Diariamente, desde o dia 1º de maio, o jornal traz uma carta escrita por liderança ou representante da sociedade civil de Mogi e cidades do Alto Tietê apontando os prejuízos que a praça de cobrança poderá provocar ao município e à região. 

O texto não tem interferência editorial do jornal e apresenta as justificativas e defesas do próprio convidado. 

 Ao Governo do Estado

Venho por meio desta manifestar minha profunda contrariedade à implantação de postos de pedágio nas rodovias estaduais Mogi-Dutra (SP-88) e Mogi-Bertioga (SP-98). Por integral legitimidade e justiça, ombreio-me às manifestações de prefeitos, vereadores, deputados estaduais e federais, lideranças e participantes do movimento “Pedágio Não”, de toda a região do Alto Tietê, que lutam com bravura contra a instalação dos malfadados postos de pedágio. 

Senhor governador, tenho certeza de que são de conhecimento de Vossa Excelência, como a Secretaria Estadual de Transportes e da Artesp, as razões de toda a nossa contrariedade.
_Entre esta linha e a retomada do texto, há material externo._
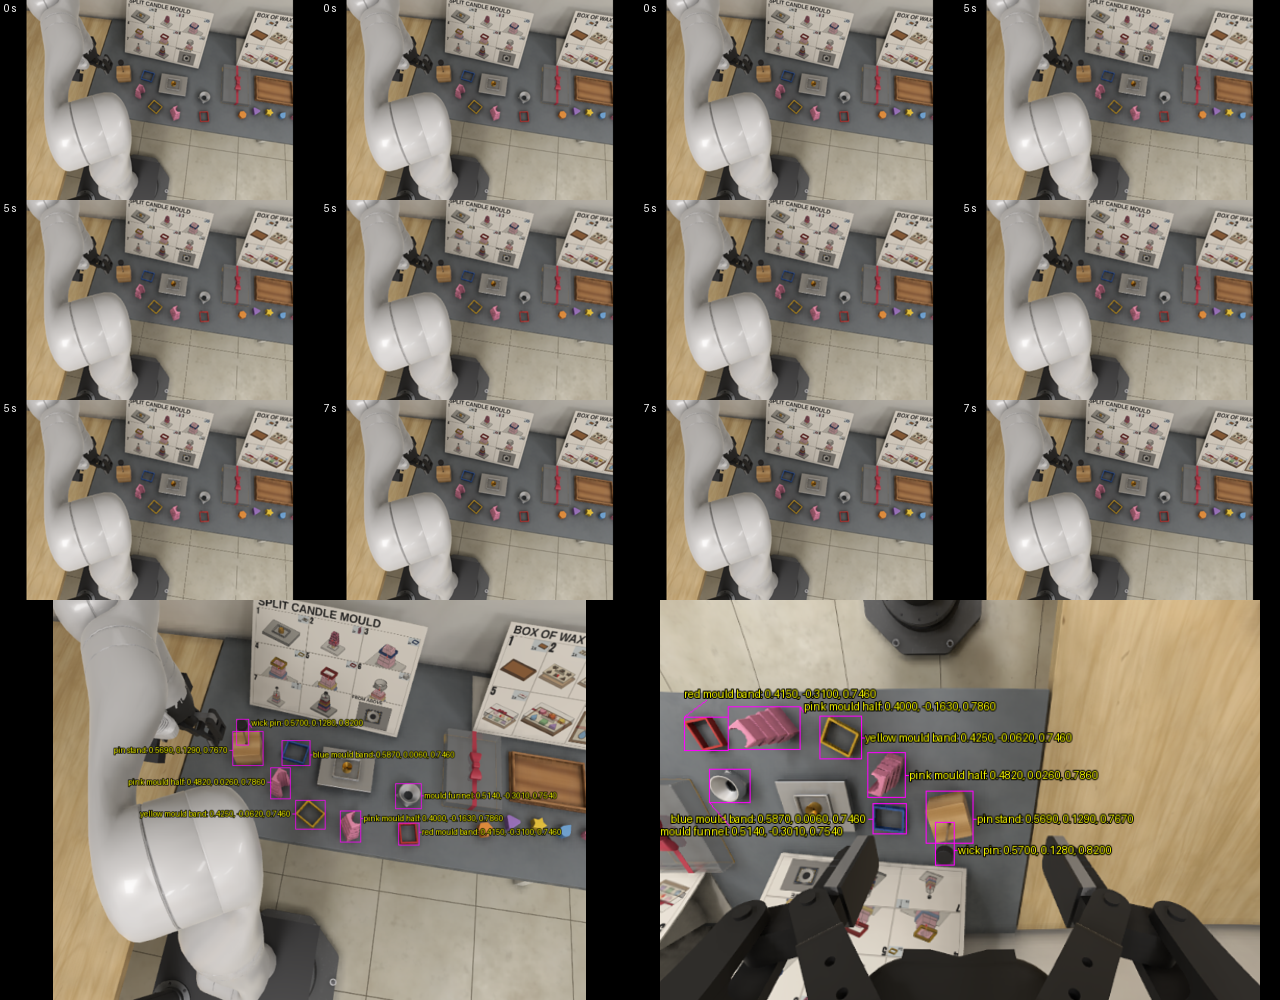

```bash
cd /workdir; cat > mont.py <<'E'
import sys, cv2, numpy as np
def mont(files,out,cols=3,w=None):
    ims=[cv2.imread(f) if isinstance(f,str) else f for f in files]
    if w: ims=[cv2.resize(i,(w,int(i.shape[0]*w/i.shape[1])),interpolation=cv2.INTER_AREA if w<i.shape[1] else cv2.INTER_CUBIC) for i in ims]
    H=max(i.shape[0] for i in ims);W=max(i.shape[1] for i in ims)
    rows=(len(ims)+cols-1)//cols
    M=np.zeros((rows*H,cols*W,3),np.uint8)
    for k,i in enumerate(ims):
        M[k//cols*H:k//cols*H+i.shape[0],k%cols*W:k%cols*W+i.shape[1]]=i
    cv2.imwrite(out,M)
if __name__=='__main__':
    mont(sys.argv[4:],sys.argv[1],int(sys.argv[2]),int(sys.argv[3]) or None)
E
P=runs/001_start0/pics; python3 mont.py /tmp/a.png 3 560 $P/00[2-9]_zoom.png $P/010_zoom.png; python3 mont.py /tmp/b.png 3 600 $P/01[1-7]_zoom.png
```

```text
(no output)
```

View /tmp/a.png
Aproveito para agregar outros fatos históricos que, talvez, tenham sido esquecidos pelas autoridades públicas. Falo das gigantescas contribuições oferecidas pelos municípios do Alto Tietê ao Estado, sem jamais terem recebido um pingo de consideração de seguidos governantes.

Refiro-me às construções de seis barragens, instaladas inicialmente para contenção de enchentes nas cidades de São Paulo: a) reservatório de Rio Claro, entre Salesópolis e Biritiba Mirim, inaugurado em 1932; b) reservatório da Ponte Nova, em Salesópolis, em 1972; c) reservatório de Taiaçupeba, entre Suzano e Mogi das Cruzes, em 1976; d) reservatório de Jundiaí, em Mogi das Cruzes, em 1989; e) reservatório de Biritiba Mirim, entre Biritiba Mirim e Mogi, em 2001; e f) reservatório de Paraitinga, em Salesópolis, em 2003. Exceto o reservatório de Rio Claro, as outras cinco foram transformadas em reservatórios para garantir o abastecimento a milhões de paulistas, por meio do Sistema Produtor de Água do Alto Tietê.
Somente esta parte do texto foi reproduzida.